Sleep and Chronic Pain

16 November, 2020
Chronic pain is a condition that affects millions of people all over the world and negatively affects many aspects of their quality of life, including sleep.

Chronic pain affects about 25 percent of the population in Spain. In a study of 5,000 participants, 43 percent reported having experienced pain in the last week, especially in the legs, back, or head. Of those, about 54 percent said they suffered from long-term, chronic discomfort that had a significant negative impact on their lives. In today’s article, we’re going to talk about the relationship between sleep and chronic pain.

The most common causes of chronic pain are arthritis, rheumatism, and migraines. More than 60% of patients said that they use analgesics to deal with their pain. These medications can have many different side effects when taken long-term, including conditions that can make the pain even worse.

A woman with chronic pain.

The effects of chronic pain

If you suffer from chronic pain, you know the negative impact it can have on people’s lives. Being in physical pain all the time causes significant psychological distress as well. Some of the areas that chronic pain affects the most are the following:

  • Sleep.
  • Social life.
  • Cognitive abilities.
  • Physical activity.
  • Work performance.
  • Various day-to-day activities (showing, shopping, cooking, driving, writing, etc.)

Chronic pain also leads to a higher risk of psychological disorders such as anxiety and depression. Unfortunately, this type of long-term pain can also lead to chronic stress.

Sleep and chronic pain

A patient’s sleep quality is considered a fundamental variable for determining if a chronic pain treatment strategy is working or not. About 50 to 70 percent of patients with moderate or intense chronic pain have some kind of sleep disorder. This is especially true for older adults. The most common disorders are the following:

  • Trouble falling asleep.
  • Waking up in the middle of the night because of the pain.
  • Non-restful sleep.
  • Daytime sleepiness.

Pain makes it very difficult for these patients to get a good night’s sleep. This, in turn, causes hyperalgesia, which is an increased perception of pain. Being more sensitive to pain makes it harder to sleep, which ends up causing a vicious cycle that’s hard to break.

How pain relievers affect sleep

Pharmaceutical drugs prescribed for chronic pain can help with symptoms, but they also affect sleep quality. Here are some of the most commonly used:

Non-steroidal anti-inflammatory drugs (NSAIDs)

These are some of the most widely-used adult pain relievers. Not only do they reduce inflammation, but they also lower fever, swelling, and redness. Doctors prescribe them for chronic health problems such as arthritis or lupus.

Unfortunately, NSAIDs also reduce sleep efficiency and increase nighttime wakings. These are the three main reasons why that might happen:

  • A decrease in the production of prostaglandins.
  • They interfere with the release of melatonin.
  • Gastric irritation from long-term use.

Opioids

These are only a safe option under the strict supervision of a doctor for a short period of time. Long-term use causes dependency. If you don’t take them correctly, you could overdose or even die. Consequently, doctors prescribe them carefully.

Opioids decrease REM sleep and slow-wave sleep, both of which are essential for the proper physiological development of sleep cycles.

Corticoids

Doctors primarily prescribe corticoids to reduce inflammation in illnesses such as arthritis, asthma, lupus, multiple sclerosis, and some types of cancer.

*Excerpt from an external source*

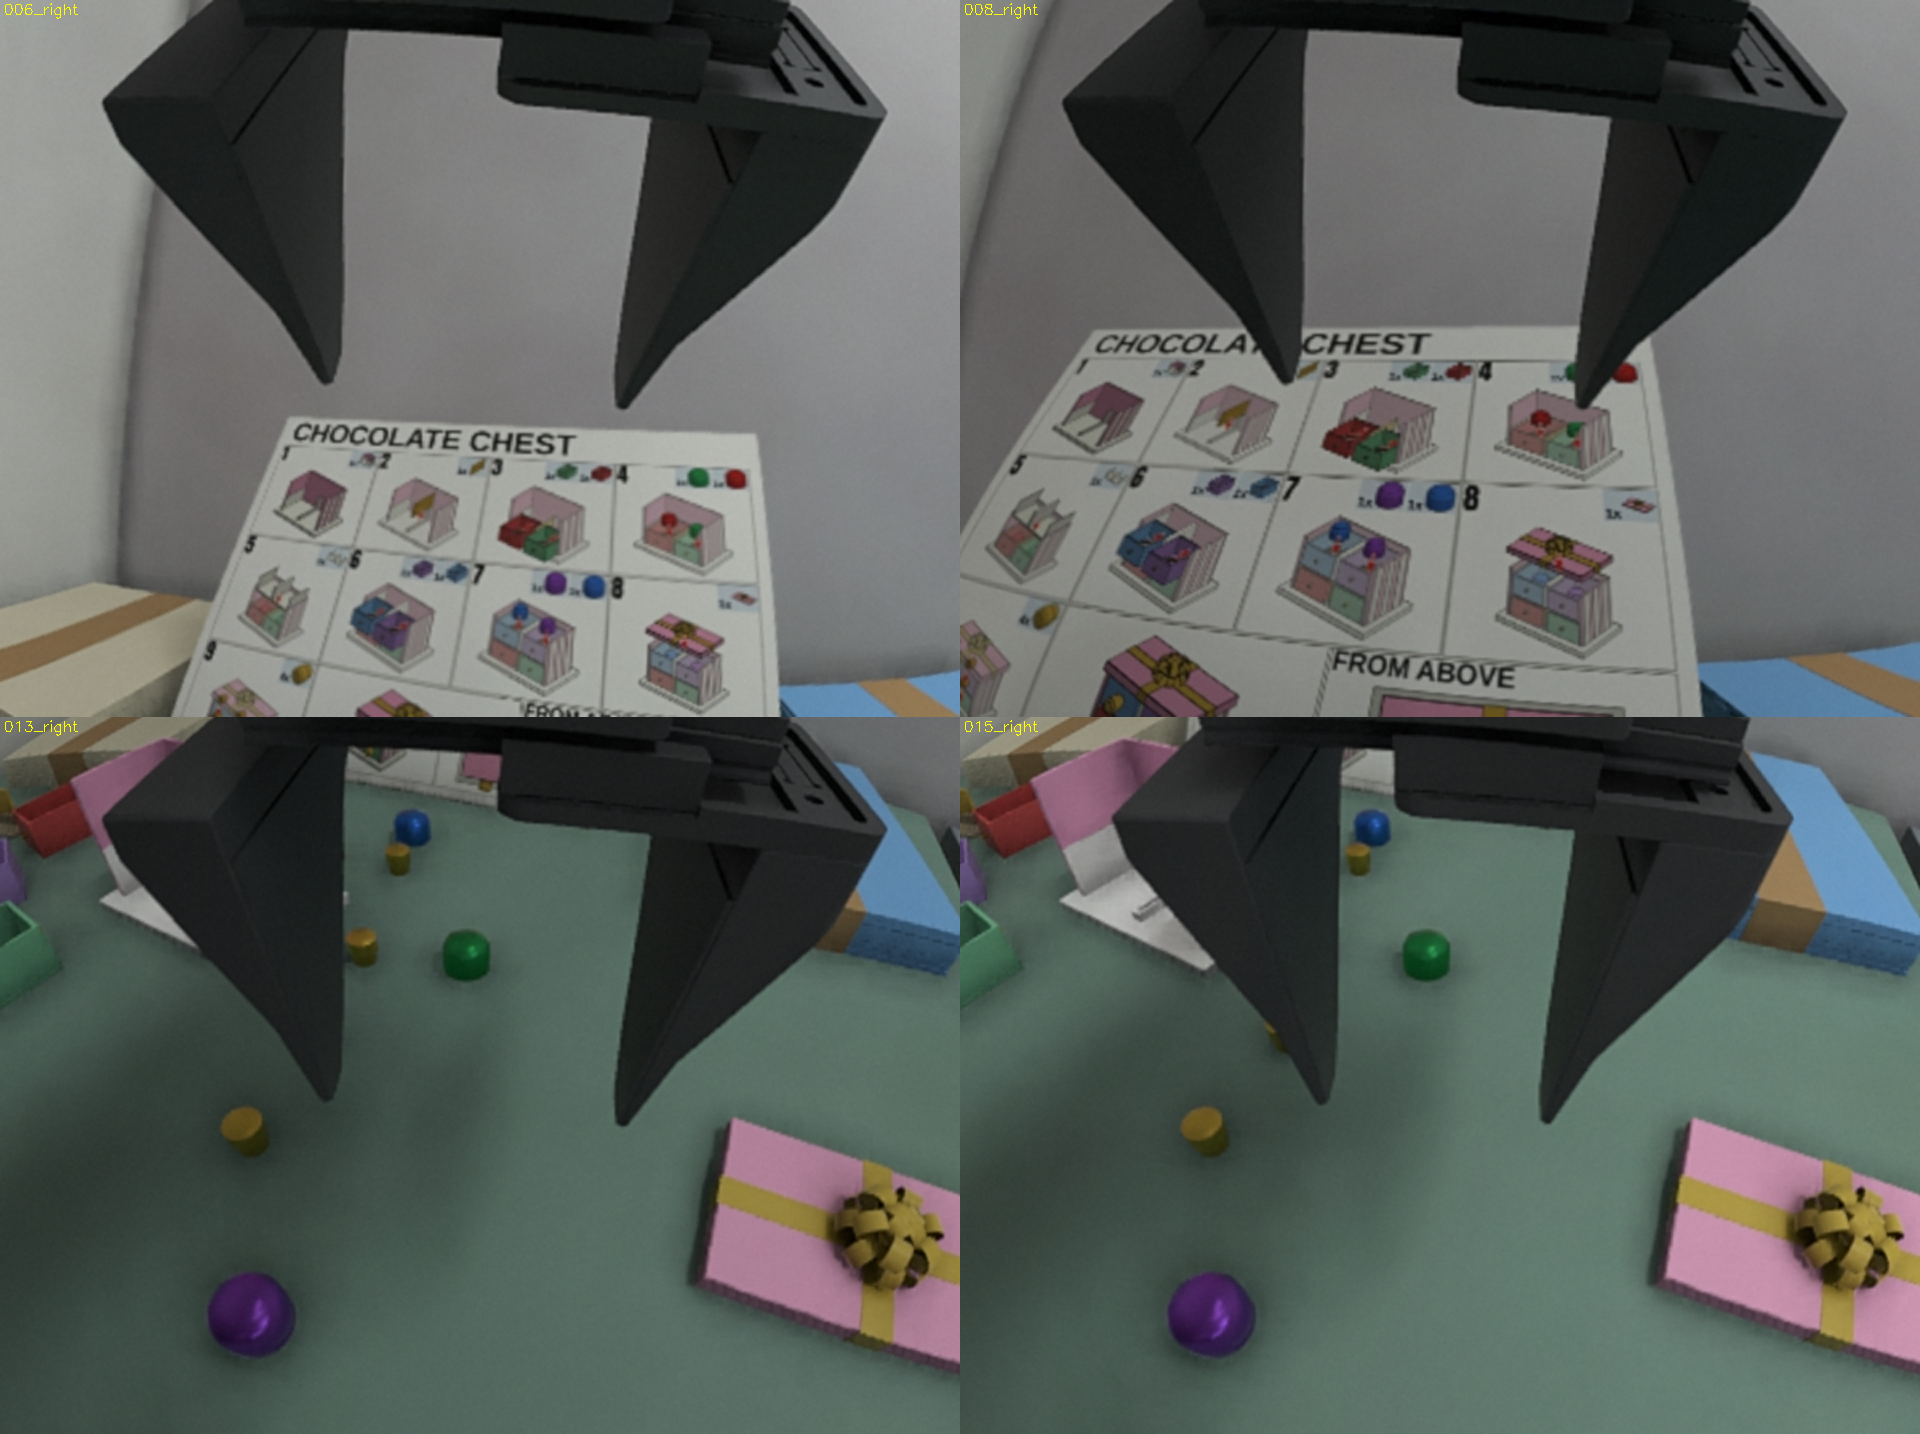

Long-term use can weaken the bones or cause cataracts, among other things. Consequently, physicians usually prescribe them for short amounts of time.

How do they affect sleep? High doses act just like opioids. They reduce rapid-eye movement and slow-wave sleep.

A woman in bed with a headache.

Conclusions: sleep and chronic pain

Scientific literature points to a direct relationship between chronic pain and sleep disorders. Pain makes restful sleep difficult, and sleep deprivation increases pain perception.

It’s important to keep in mind that multiple factors affect sleep. Age plays an important role, as well as the medications you’re taking. However, it’s important not to rule out other associated pathologies or external circumstances that get in the way of good sleep and increase sensitivity to pain.

If you’re using analgesics for chronic pain, it’s a good idea to substitute accelerated-release drugs for extended-release ones. Studies show that the latter can reduce the incidence of sleep disorders associated with pain relievers.